Maude Williams reflected.

‘No—not what you’d call bad terms. His mother didn’t like young women much, I gather.’

‘Mothers of devoted sons never like young women. No, I mean more than that. Some family feud, some enmity. Someone with a grudge?’

She shook her head.

‘He never mentioned anything of that kind.’

‘Did he ever speak of his landlady, Mrs McGinty?’

She shivered slightly.

‘Not by name. He said once that she gave him kippers much too often—and once he said his landlady was upset because she had lost her cat.’

‘Did he ever—you must be honest, please—mention that he knew where she kept her money?’

Some of the colour went out of the girl’s face, but she threw up her chin defiantly.

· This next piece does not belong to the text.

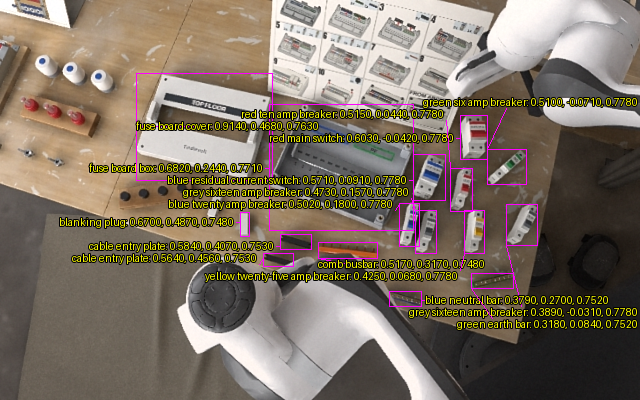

‘Actually, he did. We were talking about people being distrustful of banks—and he said his old landlady kept her spare money under a floorboard. He said: “I could help myself any day to it when she’s out.” Not quite as a joke, he didn’t joke, more as though he were really worried by her carelessness.’

‘Ah,’ said Poirot. ‘That is good. From my point of view, I mean. When James Bentley thinks of stealing, it presents itself to him as an action that is done behind someone’s back. He might have said, you see, “Some day someone will knock her on the head for it.”’

‘But either way, he wouldn’t be meaning it.’

‘Oh no. But talk, however light, however idle, gives away, inevitably, the sort of person you are. The wise criminal would never open his mouth, but criminals are seldom wise and usually vain and they talk a good deal—and so most criminals are caught.’

Maude Williams said abruptly:

‘But someone must have killed the old woman.’

‘Naturally.’

‘Who did? Do you know? Have you any idea?’

‘Yes,’ said Hercule Poirot mendaciously. ‘I think I have a very good idea. But we are only at the beginning of the road.’

The girl glanced at her watch.

‘I must get back. We’re only supposed to take half an hour. One-horse place, Kilchester—I’ve always had jobs in London before. You’ll let me know if there’s anything I can do—really do, I mean?’